O estudo IMPORT LOW, apresentado na 10ª European Breast Cancer Conference (EBCC), sugere que uma dose menor de radiação não impacta os resultados de sobrevida e controle do câncer de mama inicial. Robson Ferrigno (foto), coordenador do serviço de radioterapia do Centro Oncológico Antônio Ermírio de Moraes, analisa o estudo.
A radioterapia para toda a mama é o tratamento padrão após a cirurgia conservadora da mama para mulheres com câncer de mama inicial, mesmo aquelas com baixo risco de recidiva local. No entanto, estudo apresentado na 10ª European Breast Cancer Conference põe em xeque esse padrão de tratamento e sugere que uma dose menor de radiação não impacta os resultados de sobrevida e controle da doença.
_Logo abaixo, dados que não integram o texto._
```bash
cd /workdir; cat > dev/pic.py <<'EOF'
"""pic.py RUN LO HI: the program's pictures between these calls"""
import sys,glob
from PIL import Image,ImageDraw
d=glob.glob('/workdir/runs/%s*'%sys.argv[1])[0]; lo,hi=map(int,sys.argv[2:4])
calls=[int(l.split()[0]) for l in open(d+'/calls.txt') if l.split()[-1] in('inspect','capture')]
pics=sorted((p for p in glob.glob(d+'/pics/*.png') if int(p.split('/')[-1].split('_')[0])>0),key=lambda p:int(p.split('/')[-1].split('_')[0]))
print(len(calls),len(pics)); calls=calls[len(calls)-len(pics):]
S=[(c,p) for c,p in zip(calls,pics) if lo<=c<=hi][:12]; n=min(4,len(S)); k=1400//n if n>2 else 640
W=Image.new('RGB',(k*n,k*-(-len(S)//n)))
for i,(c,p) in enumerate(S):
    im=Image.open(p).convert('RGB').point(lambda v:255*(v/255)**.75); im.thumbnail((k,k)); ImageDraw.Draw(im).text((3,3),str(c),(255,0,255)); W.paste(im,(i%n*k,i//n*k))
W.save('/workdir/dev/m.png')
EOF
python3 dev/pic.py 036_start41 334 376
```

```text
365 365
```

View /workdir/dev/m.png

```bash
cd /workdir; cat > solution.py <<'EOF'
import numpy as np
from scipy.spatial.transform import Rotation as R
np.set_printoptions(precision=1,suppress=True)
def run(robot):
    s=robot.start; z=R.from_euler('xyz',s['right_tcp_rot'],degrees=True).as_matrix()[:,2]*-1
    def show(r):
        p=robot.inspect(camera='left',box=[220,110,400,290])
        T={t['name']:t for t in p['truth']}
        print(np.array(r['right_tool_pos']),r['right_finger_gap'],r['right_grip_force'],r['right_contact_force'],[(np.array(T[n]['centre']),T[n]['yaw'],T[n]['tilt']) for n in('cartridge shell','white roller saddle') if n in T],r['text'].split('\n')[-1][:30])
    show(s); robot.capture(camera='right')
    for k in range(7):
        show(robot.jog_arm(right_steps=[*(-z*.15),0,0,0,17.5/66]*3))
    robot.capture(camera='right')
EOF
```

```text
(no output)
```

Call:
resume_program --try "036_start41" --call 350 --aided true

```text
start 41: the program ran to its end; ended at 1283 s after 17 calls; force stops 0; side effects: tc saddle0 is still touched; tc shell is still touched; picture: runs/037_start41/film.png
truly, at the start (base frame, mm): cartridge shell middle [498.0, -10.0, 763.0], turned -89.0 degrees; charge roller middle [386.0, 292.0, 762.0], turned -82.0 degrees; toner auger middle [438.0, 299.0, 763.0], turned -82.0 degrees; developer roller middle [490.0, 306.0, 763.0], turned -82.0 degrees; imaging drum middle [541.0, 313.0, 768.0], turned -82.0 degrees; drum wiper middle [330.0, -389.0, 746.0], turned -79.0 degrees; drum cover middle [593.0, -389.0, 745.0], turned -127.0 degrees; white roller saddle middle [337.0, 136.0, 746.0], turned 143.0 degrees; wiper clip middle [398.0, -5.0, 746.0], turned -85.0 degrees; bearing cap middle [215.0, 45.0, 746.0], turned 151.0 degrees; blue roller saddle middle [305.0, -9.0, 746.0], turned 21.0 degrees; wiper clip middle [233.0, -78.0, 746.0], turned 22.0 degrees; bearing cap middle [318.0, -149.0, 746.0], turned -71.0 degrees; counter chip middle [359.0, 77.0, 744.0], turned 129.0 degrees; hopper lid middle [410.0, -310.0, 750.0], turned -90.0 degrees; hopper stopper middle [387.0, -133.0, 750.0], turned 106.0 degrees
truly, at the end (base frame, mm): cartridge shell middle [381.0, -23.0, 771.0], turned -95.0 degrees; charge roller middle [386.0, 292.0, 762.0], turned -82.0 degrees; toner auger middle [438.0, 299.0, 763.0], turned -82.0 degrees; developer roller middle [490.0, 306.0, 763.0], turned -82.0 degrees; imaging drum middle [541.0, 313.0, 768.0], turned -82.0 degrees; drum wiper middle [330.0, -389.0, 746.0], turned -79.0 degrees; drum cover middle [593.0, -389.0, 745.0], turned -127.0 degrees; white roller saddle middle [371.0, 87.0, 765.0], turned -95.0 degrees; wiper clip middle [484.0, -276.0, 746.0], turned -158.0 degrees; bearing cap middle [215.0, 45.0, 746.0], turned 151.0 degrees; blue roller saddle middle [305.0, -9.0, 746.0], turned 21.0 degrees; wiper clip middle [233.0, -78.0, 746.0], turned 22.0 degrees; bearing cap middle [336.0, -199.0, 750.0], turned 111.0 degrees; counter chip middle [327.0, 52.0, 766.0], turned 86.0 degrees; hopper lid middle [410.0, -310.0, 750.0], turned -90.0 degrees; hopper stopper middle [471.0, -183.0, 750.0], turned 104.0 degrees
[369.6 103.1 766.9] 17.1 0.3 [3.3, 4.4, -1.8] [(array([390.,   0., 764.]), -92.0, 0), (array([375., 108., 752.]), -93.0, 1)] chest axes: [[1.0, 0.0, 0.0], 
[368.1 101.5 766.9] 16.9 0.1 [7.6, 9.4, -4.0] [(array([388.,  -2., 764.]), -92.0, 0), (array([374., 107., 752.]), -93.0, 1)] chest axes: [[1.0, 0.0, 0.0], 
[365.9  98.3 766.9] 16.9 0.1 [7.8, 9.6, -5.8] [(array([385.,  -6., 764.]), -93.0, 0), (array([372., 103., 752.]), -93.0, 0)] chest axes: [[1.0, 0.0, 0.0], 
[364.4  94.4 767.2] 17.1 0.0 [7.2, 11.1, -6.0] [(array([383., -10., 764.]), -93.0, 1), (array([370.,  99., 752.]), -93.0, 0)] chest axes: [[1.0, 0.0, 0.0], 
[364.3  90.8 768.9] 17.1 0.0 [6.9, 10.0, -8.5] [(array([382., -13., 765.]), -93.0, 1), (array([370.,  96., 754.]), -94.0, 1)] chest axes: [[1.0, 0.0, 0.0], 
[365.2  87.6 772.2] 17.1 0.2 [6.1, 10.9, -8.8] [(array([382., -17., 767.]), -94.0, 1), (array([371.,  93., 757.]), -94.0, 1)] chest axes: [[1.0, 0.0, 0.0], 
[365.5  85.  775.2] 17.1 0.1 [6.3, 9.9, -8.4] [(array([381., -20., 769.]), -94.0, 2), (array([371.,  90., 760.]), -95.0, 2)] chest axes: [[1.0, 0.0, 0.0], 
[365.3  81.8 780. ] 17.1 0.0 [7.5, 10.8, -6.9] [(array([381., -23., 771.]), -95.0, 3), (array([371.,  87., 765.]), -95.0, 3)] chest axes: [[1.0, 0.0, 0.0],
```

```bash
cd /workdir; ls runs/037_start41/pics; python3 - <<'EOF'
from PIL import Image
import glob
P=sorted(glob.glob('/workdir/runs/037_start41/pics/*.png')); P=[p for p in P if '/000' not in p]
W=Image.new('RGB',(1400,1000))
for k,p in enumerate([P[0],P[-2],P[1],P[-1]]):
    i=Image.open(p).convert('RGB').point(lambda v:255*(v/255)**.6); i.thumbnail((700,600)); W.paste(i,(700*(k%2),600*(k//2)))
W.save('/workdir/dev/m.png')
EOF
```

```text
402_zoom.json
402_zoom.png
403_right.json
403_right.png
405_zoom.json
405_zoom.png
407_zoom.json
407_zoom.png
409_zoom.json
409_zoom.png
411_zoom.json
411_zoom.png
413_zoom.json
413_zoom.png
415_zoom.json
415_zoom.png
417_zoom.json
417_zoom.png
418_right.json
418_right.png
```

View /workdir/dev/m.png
"Um grupo de mulheres recebeu a dose completa de radioterapia padrão em toda a mama. Um segundo grupo recebeu dose total padrão na área mais próxima de onde o nódulo apareceu e uma dose ligeiramente inferior nas áreas mais distantes. Um terceiro grupo recebeu radioterapia na dose total padrão apenas na região da mama em que foi identificada a lesão”, esclareceu Charlotte Coles, da Universidade de Cambridge, Reino Unido. "Depois de cinco anos, descobrimos que as taxas de recidiva local foram muito baixas em todos os grupos de tratamento, incluindo as mulheres que receberam menos radioterapia. Um seguimento de longo prazo está sendo realizado e as taxas de recorrência locais em dez anos serão relatadas numa fase posterior, disse ela.
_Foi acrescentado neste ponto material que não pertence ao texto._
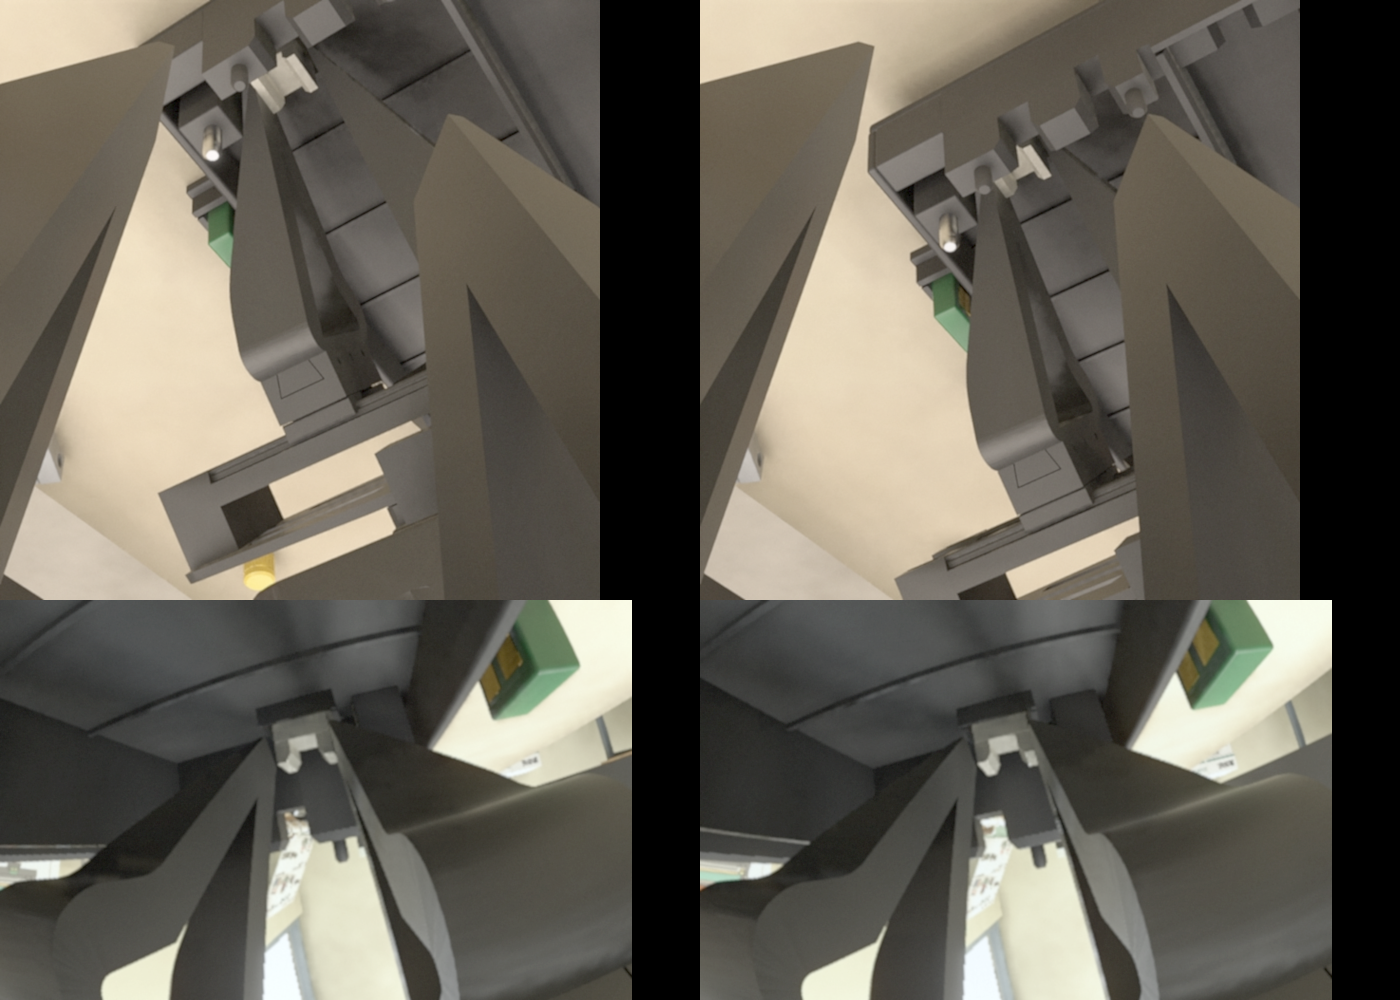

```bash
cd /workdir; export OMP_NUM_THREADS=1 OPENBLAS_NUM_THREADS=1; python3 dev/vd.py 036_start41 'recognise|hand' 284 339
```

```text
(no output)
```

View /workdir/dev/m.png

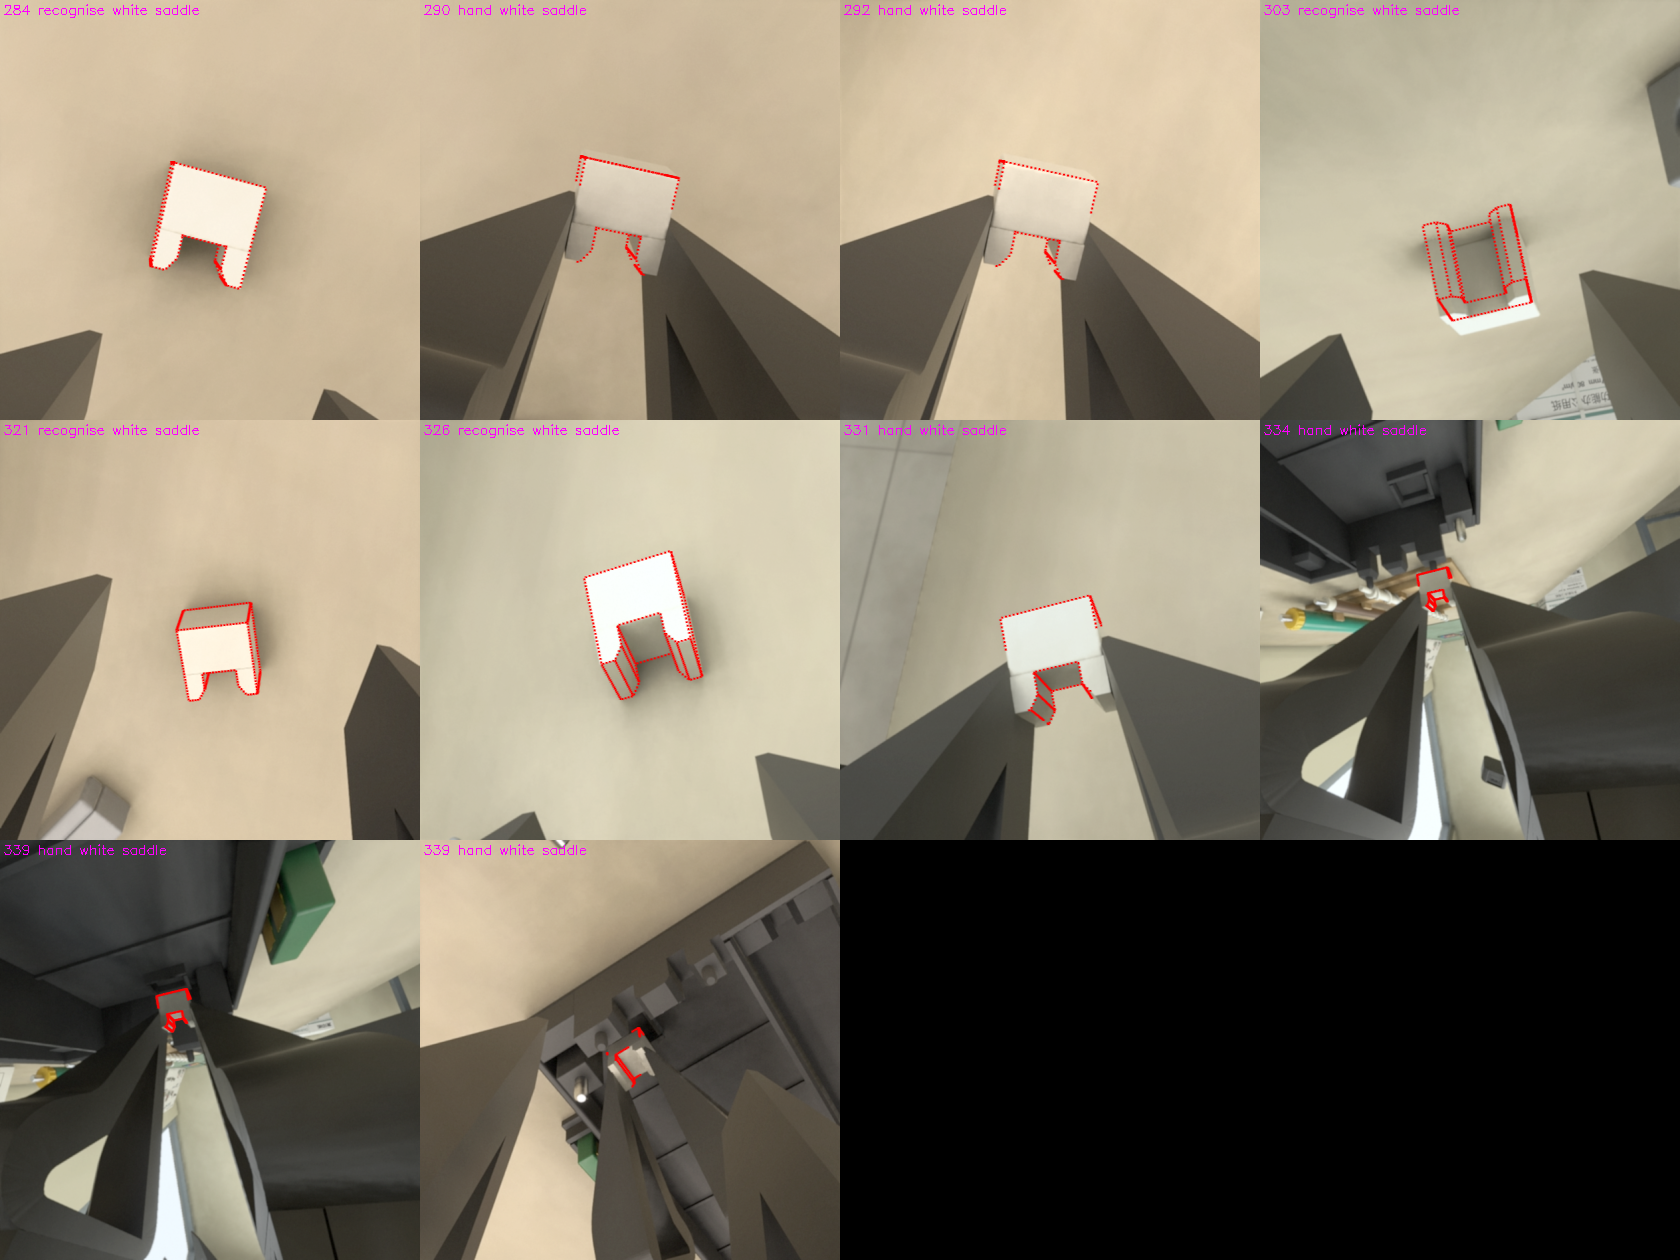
A radioterapia pode causar mudanças na aparência da mama e na textura do tecido mamário, o que valoriza a proposição do estudo, de indagar se a dose de radioterapia total em toda a mama é de fato necessária em mulheres com doença inicial, de baixo risco.
Métodos
Coles e colegas de 30 centros de radioterapia em todo o Reino Unido recrutaram 2018 pacientes com câncer de mama com idade superior a 50 anos, tratadas com cirurgia de conservação da mama para tumores invasivos, medindo menos de 3 centímetros em seu ponto maior. As pacientes foram divididas em três grupos: 675 receberam radioterapia na mama inteira na dose padrão de 40 Gy (grupo controle), 674 receberam 40 Gy no leito tumoral e 36 Gy no resto da mama, e 669 receberam 40 Gy apenas no leito tumoral, sem nenhuma dose no resto da mama.
Todas as mulheres foram tratadas com radioterapia de intensidade modulada (IMRT). As características dos três grupos foram muito semelhantes e a idade média foi de 63 anos.
"Cinco anos após o tratamento, encontramos taxas de recorrência local muito baixas e os efeitos colaterais foram mínimos em todos os grupos. Nós também encontramos evidências em termos de satisfação com a aparência geral da mama, como relatado pelas próprias pacientes, especialmente aquelas que não receberam radioterapia fora do leito tumoral”, declarou Charlotte.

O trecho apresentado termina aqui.